Outros Títulos: Stephane, una moglie infedele (Itália)
The unfaithful wife (USA, UK)
La mujer infiel (Espanha, Argentina)
Die untreue Frau (Alemanha)
Mannen-hustrun-älskaren (Suécia)
Sotia infidela (Romênia)
Niewierna zona (Polônia)
Den utro hustru (Dinamarca)
Pais: França, Itália
Gênero: Drama
Direção: Claude Chabrol
Roteiro: Claude Chabrol
Produção: André Génovès, Felice Testa Gay
Música Original: Pierre Jansen
Direção Musical: André Girard
Fotografia: Jean Rabier
Edição: Jacques Gaillard
Direção de Arte: Guy Littaye
Figurino: Maurice Albray
Maquiagem: Louis Bonnemaison
Efeitos Sonoros: Guy Chichignoud
Nota: 9.0
Filme Assistido em: 2008

Elenco

Stéphane Audran Hélène Desvallées
Michel Bouquet Charles Desvalées
Maurice Ronet Victor Pegala
Michel Duchaussoy Inspetor de Policia Duval
Louise Chevalier Empregada
Louise Rioton Mamy, sogra de Charles
Serge Bento Bignon, detetive particular
Henri Marteau Paul
Guy Marly Inspetor de Policia Gobet
François Moro-Giafferi Frédéric
Dominique Zardi Motorista de caminhão
Michel Charrel Policial
Stéphane Di Napoli Michel Desvallées
Donatella Turri Brigitte
Jean-Marie Arnoux Testemunha falsa
Henri Attal Homem no Café

Indicações

Sociedade Nacional dos Críticos de Cinema dos Estados Unidos

Prêmio de Melhor Filme

Prêmio de Melhor Diretor (Claude Chabrol)

Prêmio de Melhor Ator (Michel Bouquet)

Videoclipes

70 anos de cinema

Sinopse

Charles Desvalées é um homem bem sucedido, casado há onze anos com Hélène, com quem tem um filho, Michel. A família mora numa confortável casa em um pequeno bosque de Versailles. Diariamente, ele vai à Paris, onde tem sua pequena empresa de seguros. Sua mulher também vai com certa freqüência à Cidade-Luz, não a trabalho.

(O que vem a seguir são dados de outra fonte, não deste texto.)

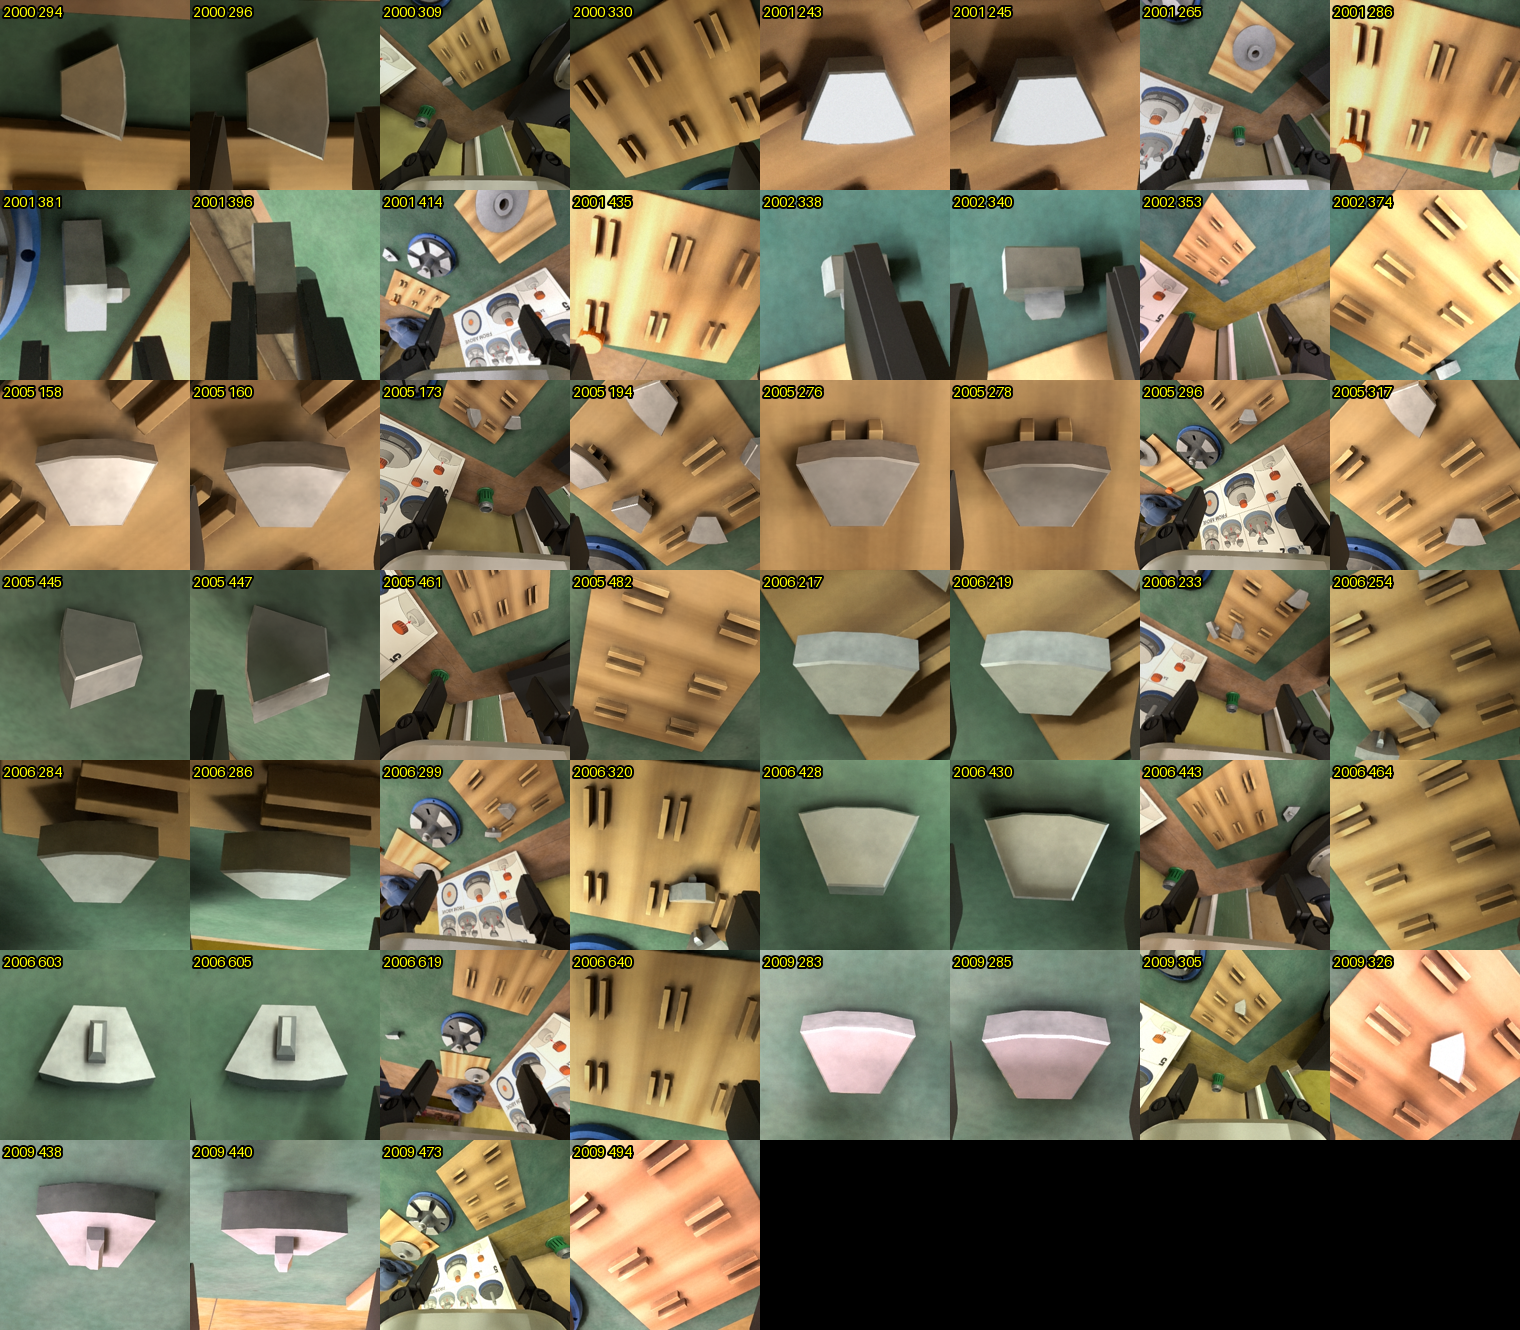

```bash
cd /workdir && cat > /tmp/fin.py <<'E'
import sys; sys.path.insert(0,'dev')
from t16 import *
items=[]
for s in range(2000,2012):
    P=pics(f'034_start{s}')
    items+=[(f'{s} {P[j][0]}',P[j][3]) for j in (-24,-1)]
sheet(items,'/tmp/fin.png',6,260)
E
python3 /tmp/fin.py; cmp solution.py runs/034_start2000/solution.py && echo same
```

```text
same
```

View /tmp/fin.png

Ao desconfiar que Hélène possa estar lhe traindo, Charles contrata os serviços de Bignon, um detetive particular, para que ele a siga. Poucos dias depois, Bignon telefona e os dois marcam um encontro. No local combinado, o detetive informa Charles que: a cada dois dias, Hélène vai à casa de um homem de nome Victor Pégala, localizada na Rua Bois de Boulogne, 27, onde permanece mais ou menos por duas horas; o senhor Pégala é um escritor abastado e mora só; os dois nunca saem. Ao final, Bignon entrega a Charles uma foto que ele conseguira do escritor.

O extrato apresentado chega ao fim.